Spending time in this space feels dangerous. It is not safe to linger here.

I have never stopped being affected by the deaths of mast cell patients I only knew casually. Even if you weren’t close to someone who has died, even if the only link you have is that you both have a common rare disease, you still feel it. You are bonded to the people who understand your suffering. We are part of the same whole.

I have seen a few people express concern that over time, these people will be forgotten. They will not. I remember the name of every single mast cell patient that has died since I joined the community several years ago. I remember the shock I suffered when I learned about each of them. So will all of you.

These people are gone now. There will be no vibrant resurgence in the coming spring. But they were people with lives that touched others and living in the love those people carry is a kind of rebirth. Those people will remember the ways they are changed by having known this person. They will remember favorite things and inside jokes. They will remember goals and aspirations and hopes and faith. They will remember better days.
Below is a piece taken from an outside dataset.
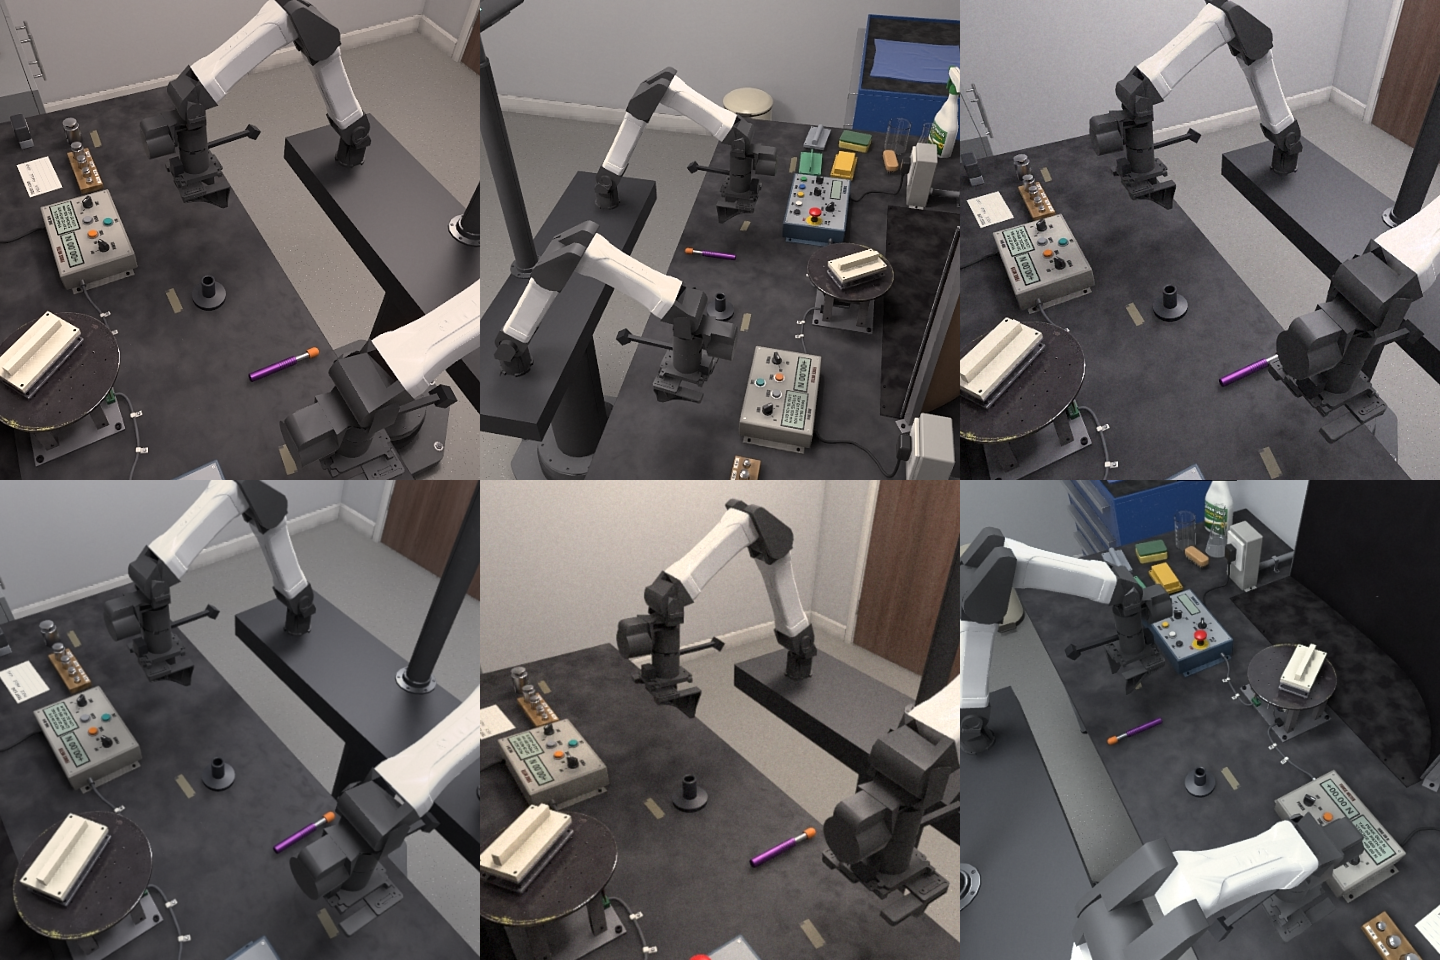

I want you to remember that the people who are gone can never be completely lost to us. That the things they breathed into the air linger still. That when you breathe, you are breathing them in. This world has been marked by their presence, both physically and emotionally. It has literally been changed in a way that is individual to each person. And because of that, they will never be forgotten. How could they be, when they helped to build this world?

There is a poem about death that has always resonated with me. My instructions for my funeral, hopefully many years from now, include this poem being read.

Do not stand at my grave and weep.
I am not there. I do not sleep.
I am a thousand winds that blow.
I am the diamond glints on snow.
I am the sunlight on ripened grain.
I am the gentle autumn rain.
When you awaken in the morning’s hush,
I am the swift uplifting rush
Of quiet birds in circled flight.
I am the soft stars that shine at night.
Do not stand at my grave and cry;
I am not there. I did not die.
-Mary Elizabeth Frye

Be kind to yourselves. Take care. This season will end.